As an intellectual exercise, It Follows is has plenty to think about in terms of the nature of its inexplicable monster and the ways it infects our emotional and biological imperatives—as a style exercise, it uses that concept to generate fear in situations that you wouldn’t expect, and in a way that’s not crassly showy. As much as those early reviews hyped this up as a terrifying experience, though, I never really found it particularly scary—the pointedly straightforward nature of its supernatural monstrosity always seemed more theoretically creepy, with a few moments of distressing imagery (and a select few more outright violent horror moments that honestly felt out of a place) being as close to disturbing as it got.

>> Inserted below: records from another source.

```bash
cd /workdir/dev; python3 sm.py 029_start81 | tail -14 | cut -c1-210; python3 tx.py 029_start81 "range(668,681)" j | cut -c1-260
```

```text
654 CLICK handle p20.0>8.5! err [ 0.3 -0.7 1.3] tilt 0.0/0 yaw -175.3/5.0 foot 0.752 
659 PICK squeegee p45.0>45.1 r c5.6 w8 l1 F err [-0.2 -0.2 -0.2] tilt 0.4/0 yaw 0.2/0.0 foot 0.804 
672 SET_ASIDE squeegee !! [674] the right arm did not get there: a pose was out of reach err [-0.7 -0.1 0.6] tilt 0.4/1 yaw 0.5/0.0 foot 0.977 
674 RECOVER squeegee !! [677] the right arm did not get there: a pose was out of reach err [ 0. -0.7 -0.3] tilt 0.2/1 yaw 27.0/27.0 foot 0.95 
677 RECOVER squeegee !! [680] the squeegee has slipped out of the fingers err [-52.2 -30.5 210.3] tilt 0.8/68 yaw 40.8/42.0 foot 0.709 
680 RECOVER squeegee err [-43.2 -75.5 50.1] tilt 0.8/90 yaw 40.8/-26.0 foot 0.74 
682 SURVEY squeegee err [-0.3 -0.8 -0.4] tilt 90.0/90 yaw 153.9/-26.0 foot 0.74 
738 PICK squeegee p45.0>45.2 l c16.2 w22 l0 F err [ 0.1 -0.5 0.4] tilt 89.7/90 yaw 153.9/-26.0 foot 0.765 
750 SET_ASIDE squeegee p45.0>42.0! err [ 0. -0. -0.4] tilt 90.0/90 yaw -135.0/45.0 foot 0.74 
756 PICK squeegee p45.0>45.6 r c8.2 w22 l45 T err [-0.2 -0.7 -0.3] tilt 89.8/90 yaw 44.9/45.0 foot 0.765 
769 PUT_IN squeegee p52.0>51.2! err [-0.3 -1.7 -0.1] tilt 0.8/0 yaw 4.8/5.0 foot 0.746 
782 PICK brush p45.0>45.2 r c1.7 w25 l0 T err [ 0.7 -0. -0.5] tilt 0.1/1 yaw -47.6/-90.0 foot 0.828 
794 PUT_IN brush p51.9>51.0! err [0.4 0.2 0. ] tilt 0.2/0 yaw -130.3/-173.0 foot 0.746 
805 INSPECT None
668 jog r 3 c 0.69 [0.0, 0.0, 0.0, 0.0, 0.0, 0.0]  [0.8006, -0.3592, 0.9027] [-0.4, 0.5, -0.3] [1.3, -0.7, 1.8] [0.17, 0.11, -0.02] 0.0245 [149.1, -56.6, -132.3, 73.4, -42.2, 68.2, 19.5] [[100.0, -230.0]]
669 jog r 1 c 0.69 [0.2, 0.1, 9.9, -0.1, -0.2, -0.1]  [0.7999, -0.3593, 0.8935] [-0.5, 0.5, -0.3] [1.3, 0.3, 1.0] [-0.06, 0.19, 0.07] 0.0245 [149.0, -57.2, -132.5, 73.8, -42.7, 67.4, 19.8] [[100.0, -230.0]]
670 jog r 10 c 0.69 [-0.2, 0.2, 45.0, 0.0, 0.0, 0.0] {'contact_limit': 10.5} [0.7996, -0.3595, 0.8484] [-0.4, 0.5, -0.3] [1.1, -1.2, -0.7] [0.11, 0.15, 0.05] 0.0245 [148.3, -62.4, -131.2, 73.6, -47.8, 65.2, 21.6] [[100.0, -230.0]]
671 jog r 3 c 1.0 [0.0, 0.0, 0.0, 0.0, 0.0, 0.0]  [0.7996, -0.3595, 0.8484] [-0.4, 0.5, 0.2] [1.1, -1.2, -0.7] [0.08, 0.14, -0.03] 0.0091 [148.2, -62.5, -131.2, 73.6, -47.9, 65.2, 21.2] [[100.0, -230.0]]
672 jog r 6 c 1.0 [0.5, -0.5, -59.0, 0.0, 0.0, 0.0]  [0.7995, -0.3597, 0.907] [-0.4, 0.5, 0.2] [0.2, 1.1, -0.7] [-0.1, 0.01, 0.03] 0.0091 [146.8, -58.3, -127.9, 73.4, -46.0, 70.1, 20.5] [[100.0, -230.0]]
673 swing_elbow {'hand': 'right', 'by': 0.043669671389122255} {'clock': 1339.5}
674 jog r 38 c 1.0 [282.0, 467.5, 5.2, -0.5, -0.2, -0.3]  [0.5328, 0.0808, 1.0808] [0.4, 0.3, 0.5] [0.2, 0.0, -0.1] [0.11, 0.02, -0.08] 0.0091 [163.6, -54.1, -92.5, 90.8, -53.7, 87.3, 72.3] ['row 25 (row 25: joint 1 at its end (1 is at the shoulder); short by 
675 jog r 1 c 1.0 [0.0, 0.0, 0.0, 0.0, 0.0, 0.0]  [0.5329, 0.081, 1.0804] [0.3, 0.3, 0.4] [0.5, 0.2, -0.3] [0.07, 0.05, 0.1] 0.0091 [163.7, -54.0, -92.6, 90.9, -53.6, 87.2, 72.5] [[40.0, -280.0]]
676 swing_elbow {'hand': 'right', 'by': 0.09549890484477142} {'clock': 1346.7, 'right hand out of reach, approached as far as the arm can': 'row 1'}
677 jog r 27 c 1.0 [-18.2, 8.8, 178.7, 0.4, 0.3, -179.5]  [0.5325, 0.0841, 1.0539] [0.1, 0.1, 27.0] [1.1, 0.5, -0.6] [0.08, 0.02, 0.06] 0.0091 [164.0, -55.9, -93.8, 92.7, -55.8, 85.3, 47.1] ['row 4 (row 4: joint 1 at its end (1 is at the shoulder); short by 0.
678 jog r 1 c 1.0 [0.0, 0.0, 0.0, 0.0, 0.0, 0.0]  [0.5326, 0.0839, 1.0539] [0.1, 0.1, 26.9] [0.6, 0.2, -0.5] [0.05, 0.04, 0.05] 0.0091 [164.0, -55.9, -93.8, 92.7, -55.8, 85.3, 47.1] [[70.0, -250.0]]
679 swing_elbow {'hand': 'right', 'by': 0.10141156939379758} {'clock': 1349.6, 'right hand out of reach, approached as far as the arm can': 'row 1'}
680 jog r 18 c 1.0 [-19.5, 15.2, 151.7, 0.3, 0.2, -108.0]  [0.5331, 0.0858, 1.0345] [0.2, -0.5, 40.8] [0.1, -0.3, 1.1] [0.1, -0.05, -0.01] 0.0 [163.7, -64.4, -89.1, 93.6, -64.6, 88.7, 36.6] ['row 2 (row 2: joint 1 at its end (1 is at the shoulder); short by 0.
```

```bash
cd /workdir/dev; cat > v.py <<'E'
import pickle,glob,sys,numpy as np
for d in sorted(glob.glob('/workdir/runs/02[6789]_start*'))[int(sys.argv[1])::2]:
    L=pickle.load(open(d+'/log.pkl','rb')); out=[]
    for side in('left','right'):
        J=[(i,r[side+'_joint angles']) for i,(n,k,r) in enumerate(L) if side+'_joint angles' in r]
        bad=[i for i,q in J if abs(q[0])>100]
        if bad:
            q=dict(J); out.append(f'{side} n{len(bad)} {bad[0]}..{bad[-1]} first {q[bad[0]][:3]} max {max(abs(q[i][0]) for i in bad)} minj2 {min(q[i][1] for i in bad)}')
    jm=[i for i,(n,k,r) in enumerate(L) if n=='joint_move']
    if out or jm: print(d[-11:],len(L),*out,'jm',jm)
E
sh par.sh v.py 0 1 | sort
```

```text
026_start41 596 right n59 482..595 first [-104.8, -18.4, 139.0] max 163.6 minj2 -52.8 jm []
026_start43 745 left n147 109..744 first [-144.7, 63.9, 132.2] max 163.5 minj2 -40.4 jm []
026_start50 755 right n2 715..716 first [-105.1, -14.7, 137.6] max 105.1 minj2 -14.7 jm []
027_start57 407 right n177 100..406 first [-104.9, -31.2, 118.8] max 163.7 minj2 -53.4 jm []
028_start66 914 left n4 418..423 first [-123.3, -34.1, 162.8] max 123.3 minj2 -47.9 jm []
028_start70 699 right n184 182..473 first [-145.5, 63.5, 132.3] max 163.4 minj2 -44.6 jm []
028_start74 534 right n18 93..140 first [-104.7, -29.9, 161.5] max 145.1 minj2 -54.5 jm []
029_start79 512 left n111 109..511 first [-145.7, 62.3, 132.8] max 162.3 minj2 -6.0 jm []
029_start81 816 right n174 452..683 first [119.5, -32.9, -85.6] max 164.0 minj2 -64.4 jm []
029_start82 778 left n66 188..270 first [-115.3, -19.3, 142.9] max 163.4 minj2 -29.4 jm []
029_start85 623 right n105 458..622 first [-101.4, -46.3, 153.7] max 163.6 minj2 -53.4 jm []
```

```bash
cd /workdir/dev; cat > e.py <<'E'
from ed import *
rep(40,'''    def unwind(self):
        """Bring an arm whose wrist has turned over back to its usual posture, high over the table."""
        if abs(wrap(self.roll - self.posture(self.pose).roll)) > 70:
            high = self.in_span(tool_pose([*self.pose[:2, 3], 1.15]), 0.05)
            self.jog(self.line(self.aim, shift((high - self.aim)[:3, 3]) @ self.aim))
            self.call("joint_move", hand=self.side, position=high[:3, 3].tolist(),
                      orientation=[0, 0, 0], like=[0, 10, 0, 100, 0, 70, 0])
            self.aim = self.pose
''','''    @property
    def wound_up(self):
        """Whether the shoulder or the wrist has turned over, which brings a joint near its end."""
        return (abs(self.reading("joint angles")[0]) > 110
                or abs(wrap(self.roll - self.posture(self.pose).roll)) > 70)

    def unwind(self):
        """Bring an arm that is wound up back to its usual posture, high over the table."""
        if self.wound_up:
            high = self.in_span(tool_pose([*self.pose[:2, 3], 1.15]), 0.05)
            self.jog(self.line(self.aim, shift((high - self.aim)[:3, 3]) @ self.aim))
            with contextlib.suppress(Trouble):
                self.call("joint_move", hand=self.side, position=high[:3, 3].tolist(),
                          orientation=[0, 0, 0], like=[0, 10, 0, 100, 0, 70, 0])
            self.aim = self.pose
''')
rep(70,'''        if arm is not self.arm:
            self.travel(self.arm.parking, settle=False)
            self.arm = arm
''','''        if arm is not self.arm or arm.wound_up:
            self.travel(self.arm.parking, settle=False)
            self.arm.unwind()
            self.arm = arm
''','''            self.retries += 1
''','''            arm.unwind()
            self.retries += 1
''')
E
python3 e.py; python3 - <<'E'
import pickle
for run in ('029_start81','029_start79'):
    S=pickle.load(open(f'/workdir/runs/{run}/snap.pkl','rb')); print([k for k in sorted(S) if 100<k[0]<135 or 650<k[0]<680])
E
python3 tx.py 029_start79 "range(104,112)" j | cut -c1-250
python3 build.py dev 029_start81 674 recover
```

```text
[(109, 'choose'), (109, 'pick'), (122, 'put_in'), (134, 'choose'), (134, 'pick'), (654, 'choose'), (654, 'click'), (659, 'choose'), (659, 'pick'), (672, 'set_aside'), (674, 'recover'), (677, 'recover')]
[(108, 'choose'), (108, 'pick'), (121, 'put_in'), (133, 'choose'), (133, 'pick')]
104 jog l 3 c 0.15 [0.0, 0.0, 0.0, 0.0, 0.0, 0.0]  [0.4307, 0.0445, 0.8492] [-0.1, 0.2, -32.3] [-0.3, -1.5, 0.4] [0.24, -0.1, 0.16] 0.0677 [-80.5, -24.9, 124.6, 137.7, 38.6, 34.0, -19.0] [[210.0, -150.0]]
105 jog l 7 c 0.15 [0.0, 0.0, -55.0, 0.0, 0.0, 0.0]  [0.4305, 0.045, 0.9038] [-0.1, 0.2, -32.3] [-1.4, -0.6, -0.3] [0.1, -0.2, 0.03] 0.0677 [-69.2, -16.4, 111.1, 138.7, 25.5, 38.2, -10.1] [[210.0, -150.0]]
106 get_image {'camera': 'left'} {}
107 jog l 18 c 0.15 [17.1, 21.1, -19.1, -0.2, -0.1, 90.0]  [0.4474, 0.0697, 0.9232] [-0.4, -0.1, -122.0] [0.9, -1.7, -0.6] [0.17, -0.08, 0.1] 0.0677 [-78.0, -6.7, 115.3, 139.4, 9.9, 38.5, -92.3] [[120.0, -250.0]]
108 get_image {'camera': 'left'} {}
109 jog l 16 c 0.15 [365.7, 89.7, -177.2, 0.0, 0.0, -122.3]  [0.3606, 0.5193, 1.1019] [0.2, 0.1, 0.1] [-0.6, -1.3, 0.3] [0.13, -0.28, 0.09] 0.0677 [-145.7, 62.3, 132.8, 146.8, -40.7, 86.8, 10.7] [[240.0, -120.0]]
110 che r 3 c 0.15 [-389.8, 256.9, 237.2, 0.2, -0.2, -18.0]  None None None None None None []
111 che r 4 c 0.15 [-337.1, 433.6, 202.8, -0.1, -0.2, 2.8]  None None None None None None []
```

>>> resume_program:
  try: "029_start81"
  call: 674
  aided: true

That could just be me, though—I can imagine this stuff having a real visceral effect on others, especially people in the age range of the cast. For a supernatural monster movie, it does go into new territory, planting itself into the most intimate aspects of relationships, sex, and interpersonal trust, and burrowing in deep—this is a monster with an eternally relevant meaning, and once it’s there, it will never go away.